È necessario monitorare attentamente i pazienti per la comparsa di sintomi di emorragia, compresa l’emorragia occultata, specialmente nelle prime settimane di trattamento e/o dopo procedure invasive cardiache o interventi chirurgici. L’uso concomitante di clopidogrel con anticoagulanti orali non è raccomandato poiché può aumentare l’intensità dell’emorragia (vedere la sezione «Interazioni con altri medicinali ed altre forme di interazione»).
In caso di intervento chirurgico programmato, quando l’effetto antiaggregante è temporaneamente indesiderato, il trattamento con clopidogrel deve essere interrotto 7 giorni prima dell’intervento. I pazienti devono informare il medico (incluso il dentista) che stanno assumendo clopidogrel prima di qualsiasi intervento chirurgico o prima di assumere un nuovo medicinale. Il clopidogrel prolunga il tempo di sanguinamento, pertanto deve essere usato con cautela nei pazienti con aumentato rischio di emorragia (in particolare gastrointestinale e intraoculare).
I pazienti devono essere avvertiti che durante il trattamento con clopidogrel (da solo o in associazione con ASA) l’emorragia può arrestarsi più tardi rispetto al normale e che devono informare il medico di qualsiasi episodio di emorragia insolita (per sede o durata).
L’assunzione di una dose di carico di 600 mg di clopidogrel non è raccomandata nei pazienti con sindrome coronarica acuta senza elevazione del tratto ST e di età ≥ 75 anni, a causa dell’aumentato rischio di emorragia in questo gruppo.
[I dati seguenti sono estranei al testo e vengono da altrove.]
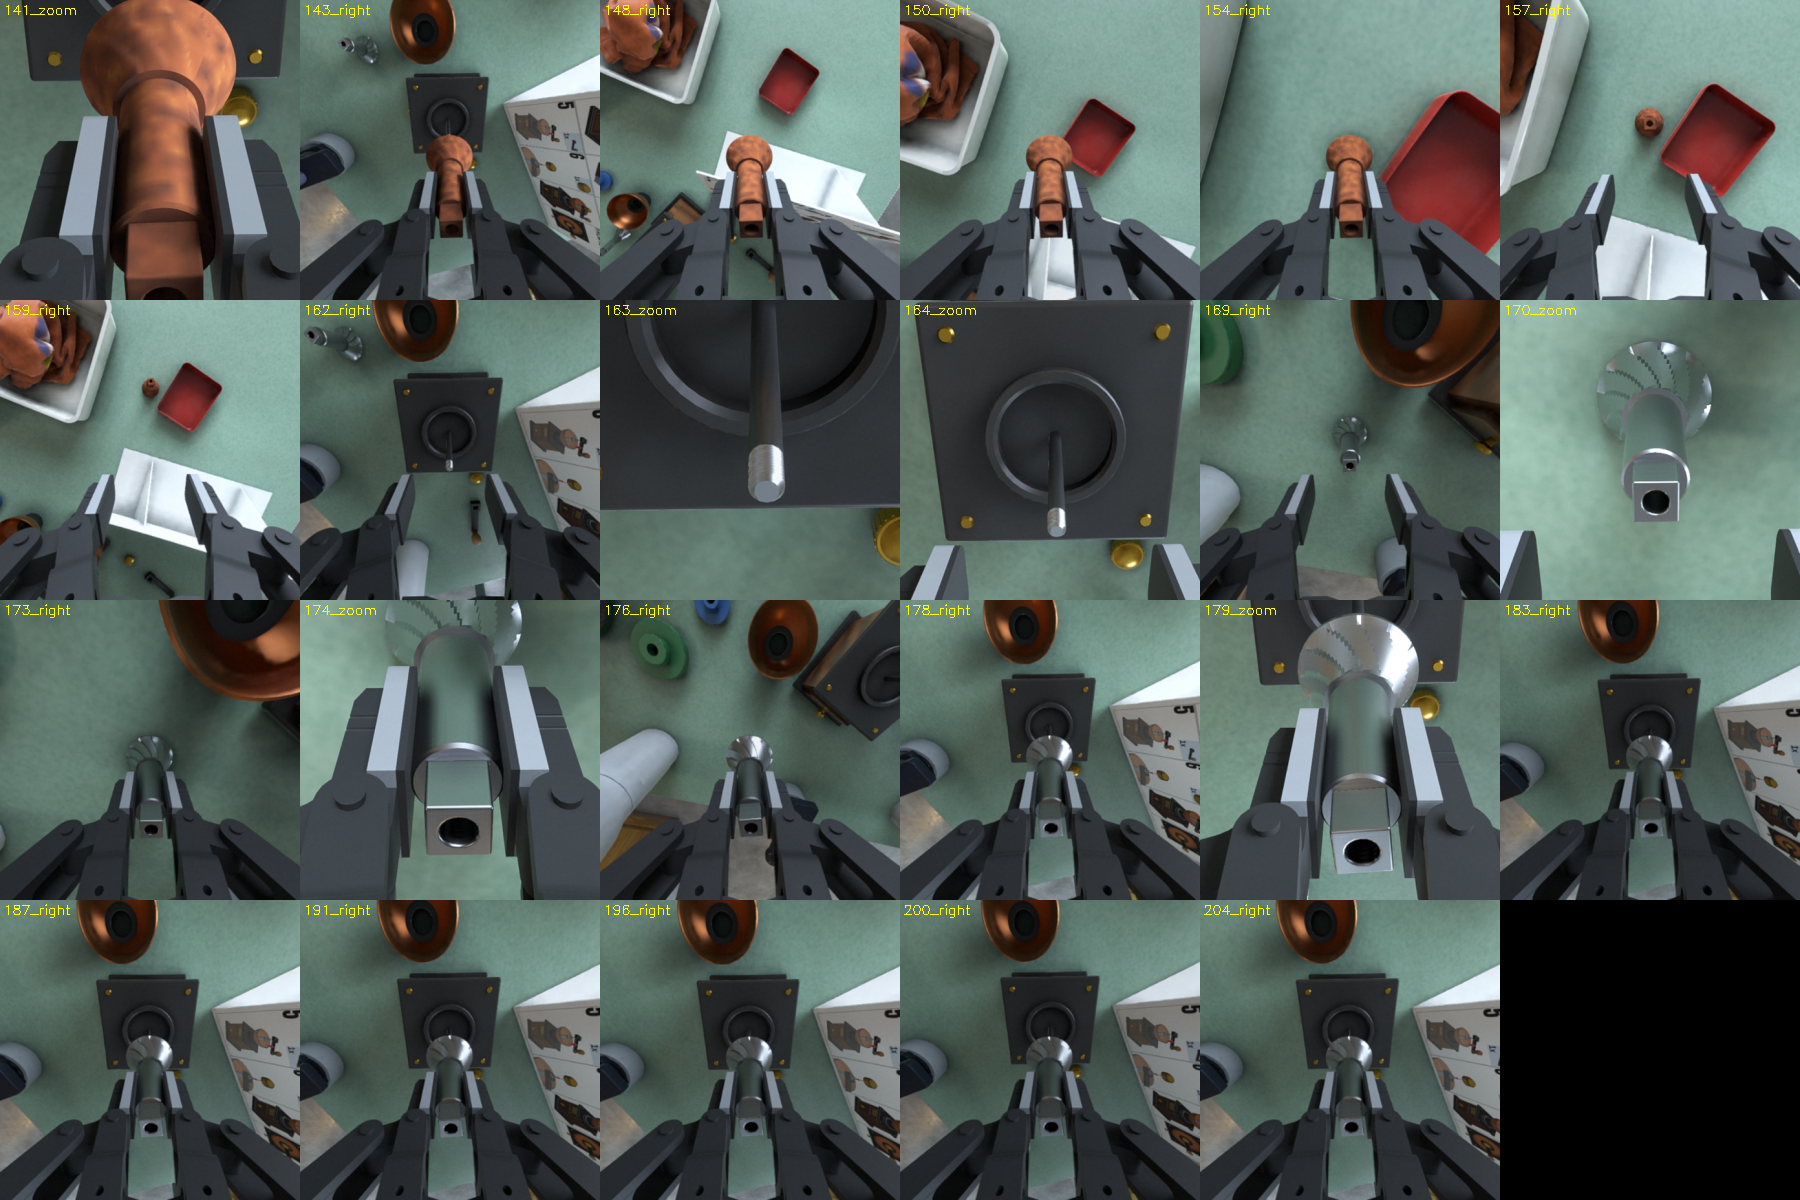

A causa dei dati clinici limitati nei pazienti di età ≥ 75 anni con sindrome coronarica acuta con elevazione del tratto ST (STEMI) che hanno ricevuto angioplastica coronarica primaria e con aumentato rischio di emorragia, l’uso di una dose di carico di 600 mg di clopidogrel in questi pazienti deve essere considerato solo dopo una valutazione individuale del rischio di emorragia da parte del medico.
Trombocitopenia trombotica trombotica (TTP). Molto raramente sono stati riportati casi di trombocitopenia trombotica trombotica (TTP) dopo l’assunzione di clopidogrel, talvolta anche dopo un breve periodo di trattamento. La TTP si manifesta con trombocitopenia e anemia emolitica microangiopatica associata a sintomi neurologici, disfunzione renale o febbre. La TTP è una condizione potenzialmente letale che richiede un trattamento immediato, compresa la plasmaferesi.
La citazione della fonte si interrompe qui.